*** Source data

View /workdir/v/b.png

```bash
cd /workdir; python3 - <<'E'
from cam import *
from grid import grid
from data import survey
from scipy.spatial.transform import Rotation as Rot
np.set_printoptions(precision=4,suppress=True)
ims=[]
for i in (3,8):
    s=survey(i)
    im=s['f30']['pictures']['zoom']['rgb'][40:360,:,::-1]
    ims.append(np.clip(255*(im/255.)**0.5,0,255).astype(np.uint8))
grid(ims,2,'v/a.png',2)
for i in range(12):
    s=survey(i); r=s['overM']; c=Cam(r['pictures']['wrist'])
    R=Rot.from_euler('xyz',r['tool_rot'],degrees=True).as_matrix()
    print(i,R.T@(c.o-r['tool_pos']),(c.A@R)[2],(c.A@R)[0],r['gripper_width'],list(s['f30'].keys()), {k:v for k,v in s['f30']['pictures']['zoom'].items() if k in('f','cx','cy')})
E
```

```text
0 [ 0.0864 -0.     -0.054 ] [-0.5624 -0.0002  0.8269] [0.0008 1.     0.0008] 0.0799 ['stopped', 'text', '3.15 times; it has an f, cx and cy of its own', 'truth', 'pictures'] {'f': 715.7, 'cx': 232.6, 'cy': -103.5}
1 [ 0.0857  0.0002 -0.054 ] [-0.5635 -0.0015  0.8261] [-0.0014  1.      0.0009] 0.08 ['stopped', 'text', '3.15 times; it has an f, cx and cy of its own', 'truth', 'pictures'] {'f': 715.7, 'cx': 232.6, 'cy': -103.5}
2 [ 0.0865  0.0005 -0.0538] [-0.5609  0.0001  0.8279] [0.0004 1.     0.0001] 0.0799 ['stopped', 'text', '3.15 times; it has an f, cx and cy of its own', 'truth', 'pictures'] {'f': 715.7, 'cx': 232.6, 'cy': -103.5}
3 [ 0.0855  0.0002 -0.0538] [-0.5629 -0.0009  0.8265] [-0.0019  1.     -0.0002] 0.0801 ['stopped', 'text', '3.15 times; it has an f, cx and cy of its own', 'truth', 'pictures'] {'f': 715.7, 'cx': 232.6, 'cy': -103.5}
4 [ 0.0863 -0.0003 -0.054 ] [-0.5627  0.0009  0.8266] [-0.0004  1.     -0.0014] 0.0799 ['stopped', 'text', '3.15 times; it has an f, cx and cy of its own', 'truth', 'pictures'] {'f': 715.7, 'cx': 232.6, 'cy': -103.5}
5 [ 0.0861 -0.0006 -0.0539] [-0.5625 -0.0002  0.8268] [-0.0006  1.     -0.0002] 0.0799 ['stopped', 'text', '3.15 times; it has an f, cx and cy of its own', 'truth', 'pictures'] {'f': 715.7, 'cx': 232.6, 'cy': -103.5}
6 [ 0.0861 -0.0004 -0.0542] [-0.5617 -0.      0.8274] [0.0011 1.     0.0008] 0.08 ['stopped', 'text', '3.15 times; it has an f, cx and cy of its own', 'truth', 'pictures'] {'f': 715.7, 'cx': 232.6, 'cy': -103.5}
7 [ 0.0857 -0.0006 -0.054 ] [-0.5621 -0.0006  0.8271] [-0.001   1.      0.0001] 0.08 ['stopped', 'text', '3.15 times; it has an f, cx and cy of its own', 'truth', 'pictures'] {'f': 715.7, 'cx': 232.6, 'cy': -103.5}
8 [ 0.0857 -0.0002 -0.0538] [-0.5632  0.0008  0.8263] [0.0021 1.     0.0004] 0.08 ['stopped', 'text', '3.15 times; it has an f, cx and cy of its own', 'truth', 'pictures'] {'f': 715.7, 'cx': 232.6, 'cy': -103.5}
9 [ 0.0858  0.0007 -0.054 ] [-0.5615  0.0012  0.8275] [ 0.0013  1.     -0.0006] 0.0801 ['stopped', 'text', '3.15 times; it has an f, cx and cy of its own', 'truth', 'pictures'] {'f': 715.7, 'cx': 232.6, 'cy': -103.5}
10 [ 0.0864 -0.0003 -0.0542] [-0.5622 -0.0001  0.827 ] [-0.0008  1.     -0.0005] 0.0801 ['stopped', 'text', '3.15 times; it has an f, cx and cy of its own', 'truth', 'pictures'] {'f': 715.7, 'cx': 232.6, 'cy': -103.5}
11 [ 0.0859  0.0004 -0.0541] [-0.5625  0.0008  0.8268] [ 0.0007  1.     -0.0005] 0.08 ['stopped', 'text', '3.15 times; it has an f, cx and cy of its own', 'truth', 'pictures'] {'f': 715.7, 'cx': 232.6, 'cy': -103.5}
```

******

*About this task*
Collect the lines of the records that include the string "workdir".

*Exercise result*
View /workdir/v/b.png
cd /workdir; python3 - <<'E'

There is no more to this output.